SM: A couple of years ago the school sat down and said officially that it was going to take care of its historic buildings and committed themselves to a policy of making sure new buildings fit the old ones. Part of this commitment involves laying out an official palette of recommended materials. Part of this is the copper roofs you see on the new dorms.
The other thing is the specification of a certain type brick in a particular pattern and from a particular manufacturer and even a stipulation for granite foundations!
South Block Development is on the whole a rather successful implementation; again, these are individual decisions about how the buildings look that you could quibble with. But the decision of it to be a commercial area with a residential portion on top is good. They could have conceivably expanded the campus in that direction, but thankfully they didn’t…
TDR: You see this type of encroachment in the Lodge, right?
SM: Yes, this might be the best example of it. Essentially it was built as a hotel, as part of the town.
TDR: And what of the new remodeling of Alumni Gym?
SM: Very impressive. I think it’s kind of neat that they made it in to a fitness space. After all, that was its original use. Long ago, a whole class would gather there, work out together and, you know, lift barbells. When the class would enter they would be weighed. Exercise back then was something entirely different. Much more regimented. More designed to identify and eliminate weaklings.
TDR: I’ve always thought having a cemetery in the midst of a college campus was rather unique. I don’t think too many make it to the cemetery, which is a shame because I rather enjoy taking walks through it.
SM: I think its great. If you need a respite from your studies, a change of scenery, or to put things in perspective, it’s great.
Wheelock set it out back in the 1730s. And it’s very much a counterpart of the Green… [the Green] is full of trees, rectilinear, full of life, and bustle, while the cemetery is a place of contemplation, ravines, death, and so forth.
The only unfortunate thing is that it blocks access to the grad school. I think this is what lead Larsen to propose a large causeway to connect Thayer dining hall area with the graduate part of the campus; it would basically be a parallel to Tuck Mall.

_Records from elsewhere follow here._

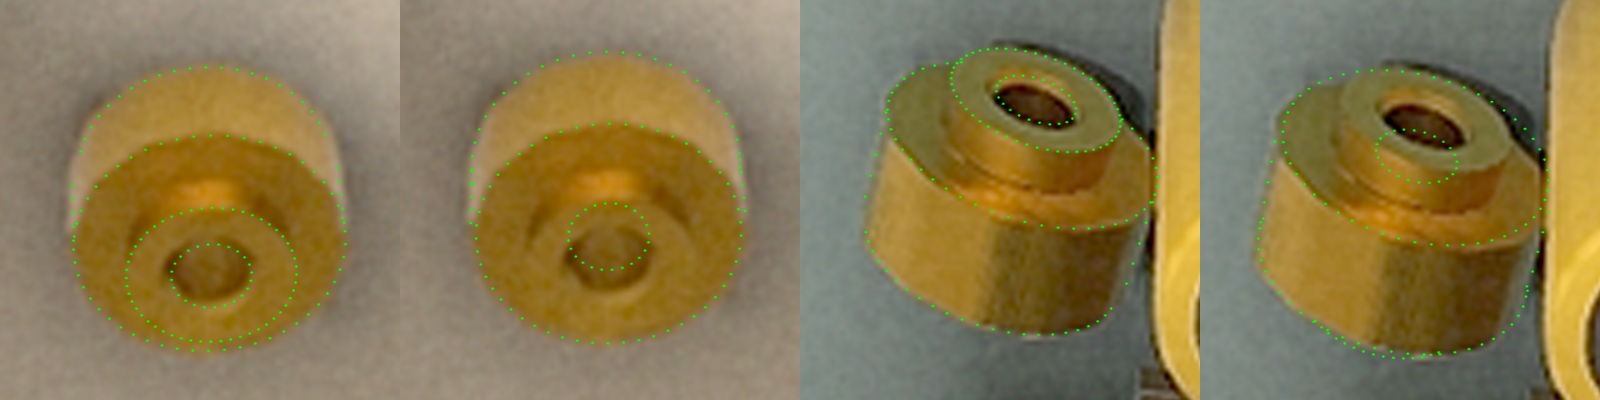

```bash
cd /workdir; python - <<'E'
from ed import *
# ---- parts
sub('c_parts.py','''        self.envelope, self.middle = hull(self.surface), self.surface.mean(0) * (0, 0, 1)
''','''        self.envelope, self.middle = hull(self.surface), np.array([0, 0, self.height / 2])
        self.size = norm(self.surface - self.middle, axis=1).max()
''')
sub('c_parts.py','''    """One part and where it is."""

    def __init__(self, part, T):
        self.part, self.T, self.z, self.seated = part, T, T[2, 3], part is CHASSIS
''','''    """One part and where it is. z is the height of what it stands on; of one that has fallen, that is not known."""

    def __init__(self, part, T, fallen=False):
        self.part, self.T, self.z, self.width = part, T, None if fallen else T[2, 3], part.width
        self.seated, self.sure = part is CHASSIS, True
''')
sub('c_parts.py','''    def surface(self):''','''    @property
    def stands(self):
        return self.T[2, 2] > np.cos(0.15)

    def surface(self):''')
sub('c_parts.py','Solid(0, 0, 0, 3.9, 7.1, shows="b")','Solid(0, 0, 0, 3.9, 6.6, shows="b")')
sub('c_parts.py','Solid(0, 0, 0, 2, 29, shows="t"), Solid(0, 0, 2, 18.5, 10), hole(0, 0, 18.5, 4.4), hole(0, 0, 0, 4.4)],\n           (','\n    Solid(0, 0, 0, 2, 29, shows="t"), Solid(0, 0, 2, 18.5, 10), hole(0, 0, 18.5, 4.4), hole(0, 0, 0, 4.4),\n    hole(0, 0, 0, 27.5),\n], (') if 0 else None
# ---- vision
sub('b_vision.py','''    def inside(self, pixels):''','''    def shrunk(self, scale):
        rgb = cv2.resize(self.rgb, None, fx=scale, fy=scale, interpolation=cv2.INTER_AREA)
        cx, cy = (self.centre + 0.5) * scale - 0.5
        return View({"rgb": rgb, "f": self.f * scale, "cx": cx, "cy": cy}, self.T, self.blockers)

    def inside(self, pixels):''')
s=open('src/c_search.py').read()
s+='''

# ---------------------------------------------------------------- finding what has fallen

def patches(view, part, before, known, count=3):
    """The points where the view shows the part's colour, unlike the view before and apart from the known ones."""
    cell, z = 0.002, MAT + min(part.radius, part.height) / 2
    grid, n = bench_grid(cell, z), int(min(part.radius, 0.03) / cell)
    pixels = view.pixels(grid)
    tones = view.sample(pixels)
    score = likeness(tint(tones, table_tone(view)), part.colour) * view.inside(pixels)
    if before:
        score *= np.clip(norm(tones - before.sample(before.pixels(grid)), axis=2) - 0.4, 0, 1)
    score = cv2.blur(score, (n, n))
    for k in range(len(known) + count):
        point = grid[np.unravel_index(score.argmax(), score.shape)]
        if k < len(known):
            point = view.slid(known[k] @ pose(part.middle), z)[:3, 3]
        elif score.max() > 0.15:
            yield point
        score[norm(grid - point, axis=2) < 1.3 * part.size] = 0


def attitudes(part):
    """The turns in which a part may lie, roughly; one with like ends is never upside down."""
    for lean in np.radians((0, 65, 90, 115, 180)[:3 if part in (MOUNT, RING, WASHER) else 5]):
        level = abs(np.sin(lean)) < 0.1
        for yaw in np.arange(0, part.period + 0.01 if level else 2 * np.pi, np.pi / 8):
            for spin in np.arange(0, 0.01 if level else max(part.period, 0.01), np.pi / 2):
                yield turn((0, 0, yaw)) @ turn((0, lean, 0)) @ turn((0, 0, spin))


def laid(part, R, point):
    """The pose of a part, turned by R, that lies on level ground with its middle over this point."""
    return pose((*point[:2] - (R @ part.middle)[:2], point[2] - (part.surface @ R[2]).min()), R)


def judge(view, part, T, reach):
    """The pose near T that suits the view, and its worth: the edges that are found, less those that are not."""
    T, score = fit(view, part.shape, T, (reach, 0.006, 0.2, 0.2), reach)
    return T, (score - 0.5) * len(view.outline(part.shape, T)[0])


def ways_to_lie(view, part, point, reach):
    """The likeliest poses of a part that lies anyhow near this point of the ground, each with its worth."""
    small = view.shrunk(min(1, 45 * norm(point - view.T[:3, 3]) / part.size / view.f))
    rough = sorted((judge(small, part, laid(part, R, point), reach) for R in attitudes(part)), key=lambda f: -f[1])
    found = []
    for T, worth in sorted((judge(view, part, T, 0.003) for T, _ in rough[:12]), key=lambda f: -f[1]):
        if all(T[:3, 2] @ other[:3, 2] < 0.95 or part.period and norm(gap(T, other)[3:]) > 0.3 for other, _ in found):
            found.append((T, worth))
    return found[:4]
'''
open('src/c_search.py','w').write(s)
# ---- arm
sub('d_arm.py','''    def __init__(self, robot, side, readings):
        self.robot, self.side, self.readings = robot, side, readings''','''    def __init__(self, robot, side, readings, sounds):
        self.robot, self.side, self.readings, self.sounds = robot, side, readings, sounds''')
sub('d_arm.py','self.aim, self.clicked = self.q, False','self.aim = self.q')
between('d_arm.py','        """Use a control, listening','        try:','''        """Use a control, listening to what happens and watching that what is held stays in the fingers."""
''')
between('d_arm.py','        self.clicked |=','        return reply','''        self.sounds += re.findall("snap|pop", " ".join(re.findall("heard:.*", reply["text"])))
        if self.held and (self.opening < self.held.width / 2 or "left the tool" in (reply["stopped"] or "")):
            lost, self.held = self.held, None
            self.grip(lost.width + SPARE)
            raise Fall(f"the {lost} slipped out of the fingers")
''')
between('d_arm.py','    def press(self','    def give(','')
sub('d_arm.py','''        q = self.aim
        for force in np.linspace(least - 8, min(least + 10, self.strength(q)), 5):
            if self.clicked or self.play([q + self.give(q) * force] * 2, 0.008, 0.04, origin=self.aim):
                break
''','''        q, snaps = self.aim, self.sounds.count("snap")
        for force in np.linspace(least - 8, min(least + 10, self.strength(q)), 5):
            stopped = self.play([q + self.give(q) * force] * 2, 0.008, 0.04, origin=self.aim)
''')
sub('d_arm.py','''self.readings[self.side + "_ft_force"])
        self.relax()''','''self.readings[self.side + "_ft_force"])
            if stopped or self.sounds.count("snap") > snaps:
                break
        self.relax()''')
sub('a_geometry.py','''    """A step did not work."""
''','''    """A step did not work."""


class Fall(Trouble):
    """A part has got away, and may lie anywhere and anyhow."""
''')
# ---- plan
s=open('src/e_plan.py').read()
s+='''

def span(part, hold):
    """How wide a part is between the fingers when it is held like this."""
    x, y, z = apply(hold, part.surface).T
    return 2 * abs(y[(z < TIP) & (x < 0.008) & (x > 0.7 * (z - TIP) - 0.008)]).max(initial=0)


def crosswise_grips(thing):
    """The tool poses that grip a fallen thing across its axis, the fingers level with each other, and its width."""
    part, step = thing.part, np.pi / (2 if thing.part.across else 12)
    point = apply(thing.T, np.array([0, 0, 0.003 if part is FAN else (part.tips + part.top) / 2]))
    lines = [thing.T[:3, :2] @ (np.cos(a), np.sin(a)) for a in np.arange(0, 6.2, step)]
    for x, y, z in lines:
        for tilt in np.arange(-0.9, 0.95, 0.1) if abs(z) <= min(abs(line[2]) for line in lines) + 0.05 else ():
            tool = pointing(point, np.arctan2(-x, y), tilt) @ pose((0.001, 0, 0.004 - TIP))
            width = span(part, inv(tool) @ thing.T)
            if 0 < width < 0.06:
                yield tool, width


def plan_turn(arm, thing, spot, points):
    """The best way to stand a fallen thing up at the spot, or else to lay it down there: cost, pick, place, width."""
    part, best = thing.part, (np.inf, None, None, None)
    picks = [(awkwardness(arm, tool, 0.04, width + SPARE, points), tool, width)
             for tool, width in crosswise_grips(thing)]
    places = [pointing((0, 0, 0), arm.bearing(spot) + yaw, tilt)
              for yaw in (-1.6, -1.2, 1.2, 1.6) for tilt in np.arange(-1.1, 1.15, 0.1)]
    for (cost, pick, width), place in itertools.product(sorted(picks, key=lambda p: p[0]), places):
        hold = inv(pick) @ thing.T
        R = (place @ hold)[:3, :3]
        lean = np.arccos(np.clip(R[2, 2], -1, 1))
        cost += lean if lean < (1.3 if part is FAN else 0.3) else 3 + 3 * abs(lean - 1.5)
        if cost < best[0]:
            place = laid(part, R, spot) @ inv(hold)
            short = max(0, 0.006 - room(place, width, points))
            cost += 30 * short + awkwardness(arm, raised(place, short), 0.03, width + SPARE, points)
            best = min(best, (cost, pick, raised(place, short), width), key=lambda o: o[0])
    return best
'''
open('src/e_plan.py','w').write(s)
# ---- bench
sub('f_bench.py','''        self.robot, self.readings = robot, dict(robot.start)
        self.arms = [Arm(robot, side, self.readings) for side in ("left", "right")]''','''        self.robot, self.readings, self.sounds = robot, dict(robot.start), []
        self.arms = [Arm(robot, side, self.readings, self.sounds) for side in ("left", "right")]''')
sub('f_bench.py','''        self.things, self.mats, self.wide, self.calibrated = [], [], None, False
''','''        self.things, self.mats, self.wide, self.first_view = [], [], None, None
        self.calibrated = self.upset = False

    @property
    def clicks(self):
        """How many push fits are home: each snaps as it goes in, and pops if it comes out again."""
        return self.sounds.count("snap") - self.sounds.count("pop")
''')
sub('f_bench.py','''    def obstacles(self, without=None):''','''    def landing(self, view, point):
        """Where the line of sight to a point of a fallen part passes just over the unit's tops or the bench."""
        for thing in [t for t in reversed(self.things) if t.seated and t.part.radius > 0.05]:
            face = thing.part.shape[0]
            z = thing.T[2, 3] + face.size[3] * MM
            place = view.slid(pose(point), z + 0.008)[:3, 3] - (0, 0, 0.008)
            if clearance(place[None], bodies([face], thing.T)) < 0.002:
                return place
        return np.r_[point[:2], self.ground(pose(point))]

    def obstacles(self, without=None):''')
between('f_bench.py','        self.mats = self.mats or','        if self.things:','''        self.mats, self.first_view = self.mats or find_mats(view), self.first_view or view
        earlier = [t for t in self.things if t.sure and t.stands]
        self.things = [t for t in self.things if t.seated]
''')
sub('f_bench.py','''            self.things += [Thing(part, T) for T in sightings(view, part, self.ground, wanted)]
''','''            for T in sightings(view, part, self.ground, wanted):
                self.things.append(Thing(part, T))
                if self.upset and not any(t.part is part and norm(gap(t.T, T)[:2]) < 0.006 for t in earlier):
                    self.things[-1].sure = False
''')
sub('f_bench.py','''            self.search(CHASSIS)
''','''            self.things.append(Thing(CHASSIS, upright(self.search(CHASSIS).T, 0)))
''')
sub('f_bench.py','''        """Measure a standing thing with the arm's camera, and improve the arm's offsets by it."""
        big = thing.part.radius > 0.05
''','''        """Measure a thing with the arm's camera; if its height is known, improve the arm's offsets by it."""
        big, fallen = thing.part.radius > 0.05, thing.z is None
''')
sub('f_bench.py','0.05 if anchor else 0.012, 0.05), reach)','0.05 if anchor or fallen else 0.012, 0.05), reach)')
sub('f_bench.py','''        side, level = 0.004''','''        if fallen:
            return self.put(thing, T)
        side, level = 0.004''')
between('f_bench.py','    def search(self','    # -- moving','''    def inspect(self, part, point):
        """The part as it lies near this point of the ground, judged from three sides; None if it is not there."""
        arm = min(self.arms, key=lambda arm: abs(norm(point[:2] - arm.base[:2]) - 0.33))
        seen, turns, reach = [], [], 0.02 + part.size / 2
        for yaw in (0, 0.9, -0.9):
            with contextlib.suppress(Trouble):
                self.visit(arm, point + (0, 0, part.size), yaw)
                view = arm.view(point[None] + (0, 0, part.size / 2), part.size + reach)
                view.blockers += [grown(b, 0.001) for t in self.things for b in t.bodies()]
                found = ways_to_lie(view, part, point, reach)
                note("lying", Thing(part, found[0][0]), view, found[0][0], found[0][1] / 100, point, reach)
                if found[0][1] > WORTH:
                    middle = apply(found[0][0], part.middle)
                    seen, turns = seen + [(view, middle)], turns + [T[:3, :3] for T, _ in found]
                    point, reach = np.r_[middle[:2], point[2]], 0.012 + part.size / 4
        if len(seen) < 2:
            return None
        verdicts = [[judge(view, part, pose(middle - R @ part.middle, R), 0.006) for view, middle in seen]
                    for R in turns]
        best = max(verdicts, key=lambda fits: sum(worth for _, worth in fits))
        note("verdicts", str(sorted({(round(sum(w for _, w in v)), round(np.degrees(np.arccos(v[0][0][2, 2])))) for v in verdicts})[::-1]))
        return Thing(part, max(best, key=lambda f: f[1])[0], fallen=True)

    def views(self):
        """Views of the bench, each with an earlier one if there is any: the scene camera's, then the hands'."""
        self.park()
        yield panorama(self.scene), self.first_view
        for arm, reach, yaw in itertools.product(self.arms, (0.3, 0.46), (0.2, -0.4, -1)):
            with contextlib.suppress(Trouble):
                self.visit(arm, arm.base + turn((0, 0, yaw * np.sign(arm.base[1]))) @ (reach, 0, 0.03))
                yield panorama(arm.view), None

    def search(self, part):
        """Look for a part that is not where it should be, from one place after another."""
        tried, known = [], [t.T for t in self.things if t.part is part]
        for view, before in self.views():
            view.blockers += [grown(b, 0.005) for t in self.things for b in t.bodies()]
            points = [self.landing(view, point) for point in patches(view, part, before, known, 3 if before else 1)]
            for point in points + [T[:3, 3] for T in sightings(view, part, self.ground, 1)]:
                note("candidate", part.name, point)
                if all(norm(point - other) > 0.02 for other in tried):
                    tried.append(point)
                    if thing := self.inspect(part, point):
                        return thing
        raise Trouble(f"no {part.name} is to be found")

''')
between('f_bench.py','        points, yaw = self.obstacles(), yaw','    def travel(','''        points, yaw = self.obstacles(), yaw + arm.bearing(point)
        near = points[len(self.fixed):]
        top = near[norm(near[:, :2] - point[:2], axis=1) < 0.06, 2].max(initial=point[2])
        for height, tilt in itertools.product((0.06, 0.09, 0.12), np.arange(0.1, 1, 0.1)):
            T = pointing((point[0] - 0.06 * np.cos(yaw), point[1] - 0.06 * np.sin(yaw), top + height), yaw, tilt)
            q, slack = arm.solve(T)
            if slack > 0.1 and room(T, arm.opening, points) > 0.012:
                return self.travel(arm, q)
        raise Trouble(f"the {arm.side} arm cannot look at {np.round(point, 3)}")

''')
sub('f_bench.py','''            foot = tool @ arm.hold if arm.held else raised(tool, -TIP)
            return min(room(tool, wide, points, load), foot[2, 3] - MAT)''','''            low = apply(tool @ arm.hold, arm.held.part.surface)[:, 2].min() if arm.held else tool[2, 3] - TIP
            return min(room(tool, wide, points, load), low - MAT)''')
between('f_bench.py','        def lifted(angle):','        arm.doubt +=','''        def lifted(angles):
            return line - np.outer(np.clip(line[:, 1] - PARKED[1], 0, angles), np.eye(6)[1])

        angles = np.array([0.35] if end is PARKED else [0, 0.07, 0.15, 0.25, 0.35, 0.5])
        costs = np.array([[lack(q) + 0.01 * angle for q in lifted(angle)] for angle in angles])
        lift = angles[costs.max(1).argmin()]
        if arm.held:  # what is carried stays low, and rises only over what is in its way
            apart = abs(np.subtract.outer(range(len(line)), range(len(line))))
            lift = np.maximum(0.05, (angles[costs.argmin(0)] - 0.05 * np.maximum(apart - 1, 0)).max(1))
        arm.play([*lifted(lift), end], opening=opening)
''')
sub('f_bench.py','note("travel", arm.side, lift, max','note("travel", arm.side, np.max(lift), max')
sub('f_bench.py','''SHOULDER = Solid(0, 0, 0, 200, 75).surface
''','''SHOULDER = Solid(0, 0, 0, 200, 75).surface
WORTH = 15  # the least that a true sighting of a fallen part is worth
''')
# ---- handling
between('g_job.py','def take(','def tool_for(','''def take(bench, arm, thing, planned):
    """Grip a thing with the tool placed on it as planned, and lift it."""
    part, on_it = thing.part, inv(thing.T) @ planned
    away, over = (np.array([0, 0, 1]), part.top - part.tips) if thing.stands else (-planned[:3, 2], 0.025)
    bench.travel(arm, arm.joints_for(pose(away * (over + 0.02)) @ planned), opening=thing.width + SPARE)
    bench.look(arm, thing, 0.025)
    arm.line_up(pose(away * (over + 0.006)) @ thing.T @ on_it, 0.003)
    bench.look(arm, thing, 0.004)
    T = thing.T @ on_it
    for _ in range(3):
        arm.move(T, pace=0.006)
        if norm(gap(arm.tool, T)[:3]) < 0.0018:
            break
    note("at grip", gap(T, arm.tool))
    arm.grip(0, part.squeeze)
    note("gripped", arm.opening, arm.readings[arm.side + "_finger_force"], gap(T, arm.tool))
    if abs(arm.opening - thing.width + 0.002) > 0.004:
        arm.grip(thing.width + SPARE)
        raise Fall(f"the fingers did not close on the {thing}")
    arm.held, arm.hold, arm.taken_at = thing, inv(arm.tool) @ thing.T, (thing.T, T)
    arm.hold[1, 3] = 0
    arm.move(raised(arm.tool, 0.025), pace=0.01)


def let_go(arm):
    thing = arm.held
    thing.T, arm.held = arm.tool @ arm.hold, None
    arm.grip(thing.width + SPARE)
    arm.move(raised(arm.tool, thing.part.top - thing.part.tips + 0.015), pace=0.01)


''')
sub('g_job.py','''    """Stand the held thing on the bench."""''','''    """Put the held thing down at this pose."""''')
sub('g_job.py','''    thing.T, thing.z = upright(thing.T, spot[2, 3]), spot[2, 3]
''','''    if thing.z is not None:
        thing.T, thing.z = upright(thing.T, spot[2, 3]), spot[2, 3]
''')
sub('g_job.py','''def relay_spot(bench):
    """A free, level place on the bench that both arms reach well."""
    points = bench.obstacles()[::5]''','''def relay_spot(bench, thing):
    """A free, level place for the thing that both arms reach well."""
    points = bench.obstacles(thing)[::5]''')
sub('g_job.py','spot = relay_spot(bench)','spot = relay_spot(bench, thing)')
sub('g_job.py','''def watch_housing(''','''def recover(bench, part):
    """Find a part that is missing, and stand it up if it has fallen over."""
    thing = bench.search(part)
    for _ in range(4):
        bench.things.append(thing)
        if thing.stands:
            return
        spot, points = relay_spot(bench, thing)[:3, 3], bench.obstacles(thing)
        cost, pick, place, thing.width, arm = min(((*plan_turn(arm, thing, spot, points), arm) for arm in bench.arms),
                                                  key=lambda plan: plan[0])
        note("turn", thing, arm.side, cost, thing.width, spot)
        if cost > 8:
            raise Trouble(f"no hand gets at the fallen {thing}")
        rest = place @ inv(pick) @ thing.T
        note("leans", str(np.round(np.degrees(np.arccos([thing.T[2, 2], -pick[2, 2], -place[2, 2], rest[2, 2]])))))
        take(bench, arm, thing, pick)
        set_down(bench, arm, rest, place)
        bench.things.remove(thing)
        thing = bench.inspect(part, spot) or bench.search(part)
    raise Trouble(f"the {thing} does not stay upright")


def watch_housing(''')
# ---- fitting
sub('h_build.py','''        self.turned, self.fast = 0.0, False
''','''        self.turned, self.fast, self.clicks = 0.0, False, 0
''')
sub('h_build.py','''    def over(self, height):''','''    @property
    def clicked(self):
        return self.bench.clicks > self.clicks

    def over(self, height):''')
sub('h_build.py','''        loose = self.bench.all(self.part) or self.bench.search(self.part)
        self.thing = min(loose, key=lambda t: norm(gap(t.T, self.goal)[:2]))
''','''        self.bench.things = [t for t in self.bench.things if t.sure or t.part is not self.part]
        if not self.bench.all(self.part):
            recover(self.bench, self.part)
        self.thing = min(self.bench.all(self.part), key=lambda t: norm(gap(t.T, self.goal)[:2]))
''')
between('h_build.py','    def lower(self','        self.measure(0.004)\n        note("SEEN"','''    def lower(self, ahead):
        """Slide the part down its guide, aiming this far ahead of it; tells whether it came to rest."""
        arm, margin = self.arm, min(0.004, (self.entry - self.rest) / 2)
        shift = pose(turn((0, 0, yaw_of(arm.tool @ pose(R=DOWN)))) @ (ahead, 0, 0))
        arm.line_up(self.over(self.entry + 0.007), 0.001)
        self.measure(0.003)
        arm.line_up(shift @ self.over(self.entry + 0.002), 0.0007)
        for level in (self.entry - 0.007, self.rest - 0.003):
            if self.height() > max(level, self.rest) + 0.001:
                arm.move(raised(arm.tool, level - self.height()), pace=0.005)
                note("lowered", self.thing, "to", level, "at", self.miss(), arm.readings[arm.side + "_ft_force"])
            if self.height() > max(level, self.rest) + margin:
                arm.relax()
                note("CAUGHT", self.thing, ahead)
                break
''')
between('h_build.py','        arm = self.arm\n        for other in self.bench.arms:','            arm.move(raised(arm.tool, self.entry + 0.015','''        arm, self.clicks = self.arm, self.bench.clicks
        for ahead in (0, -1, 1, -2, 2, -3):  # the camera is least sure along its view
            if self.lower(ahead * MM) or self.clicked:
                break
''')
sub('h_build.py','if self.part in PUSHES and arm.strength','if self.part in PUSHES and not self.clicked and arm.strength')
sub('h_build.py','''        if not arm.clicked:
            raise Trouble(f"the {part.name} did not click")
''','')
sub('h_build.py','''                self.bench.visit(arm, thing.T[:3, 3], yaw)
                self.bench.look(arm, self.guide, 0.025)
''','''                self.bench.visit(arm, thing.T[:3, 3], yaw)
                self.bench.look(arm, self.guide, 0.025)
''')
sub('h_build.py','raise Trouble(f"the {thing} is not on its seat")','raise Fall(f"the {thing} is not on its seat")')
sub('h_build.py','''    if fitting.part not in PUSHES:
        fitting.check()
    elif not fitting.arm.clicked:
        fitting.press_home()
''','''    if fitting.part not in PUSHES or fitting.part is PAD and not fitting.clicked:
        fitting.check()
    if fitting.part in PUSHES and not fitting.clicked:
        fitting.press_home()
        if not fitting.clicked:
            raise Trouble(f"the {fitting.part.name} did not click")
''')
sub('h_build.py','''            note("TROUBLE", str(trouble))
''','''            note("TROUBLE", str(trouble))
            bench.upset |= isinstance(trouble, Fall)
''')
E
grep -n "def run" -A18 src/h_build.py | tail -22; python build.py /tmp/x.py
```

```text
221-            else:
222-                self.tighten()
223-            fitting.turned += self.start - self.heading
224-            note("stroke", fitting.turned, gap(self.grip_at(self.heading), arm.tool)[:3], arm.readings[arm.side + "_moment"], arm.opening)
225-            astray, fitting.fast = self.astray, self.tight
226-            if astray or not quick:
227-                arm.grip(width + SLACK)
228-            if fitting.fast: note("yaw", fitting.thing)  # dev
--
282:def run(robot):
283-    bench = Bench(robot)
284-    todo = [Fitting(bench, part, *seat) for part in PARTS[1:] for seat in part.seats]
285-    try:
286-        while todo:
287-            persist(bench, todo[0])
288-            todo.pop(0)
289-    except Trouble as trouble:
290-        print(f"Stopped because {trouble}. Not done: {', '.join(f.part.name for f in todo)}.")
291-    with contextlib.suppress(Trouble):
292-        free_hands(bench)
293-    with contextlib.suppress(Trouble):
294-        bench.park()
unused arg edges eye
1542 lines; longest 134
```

TDR: Naturally, of material concern to the future incoming classes of Dartmouth are the plans for a replacement to the “Thayer Dining Hall”.
SM: Yes, I hope some of that area is preserved, in particular the buildings of South Fairbanks and North Fairbanks [the present site of the Tucker Foundation] should be preserved, South Fairbanks being the first building designed and built by Charles Rich 1875, the first really successful architect to graduate from the College. He originally designed the building as a house for his fraternity, Beta Theta Pi. He worked on the campus expansion under the Tucker administration for nearly two decades, but building the Beta house took the longest time, as the fraternity had trouble raising the necessary money.
North Fairbanks, in fact used to be a prep school gym. The Clark School operated in Hanover from 1918 until 1952, and sold its property to Dartmouth the following year. The sale also included Cutter, North Hall, and the Sig Ep house. North Fairbanks was moved from the spot where Baker is now. It certainly was the largest building move in Hanover’s history.
My only concern is that, well…that out of any building on campus the dining hall is where you’d like to preserve the sense of collegiality. This is why we see the expansive dining halls with wooden beams. Now it’s obvious we don’t eat like they did in the ‘30s. But it is a nice ideal of having this grand model instead of going out to a restaurant. This is what I would look out for in the new plans. But they aren’t finalized yet, so I’m not being critical. It’s just something I would definitely keep an eye on.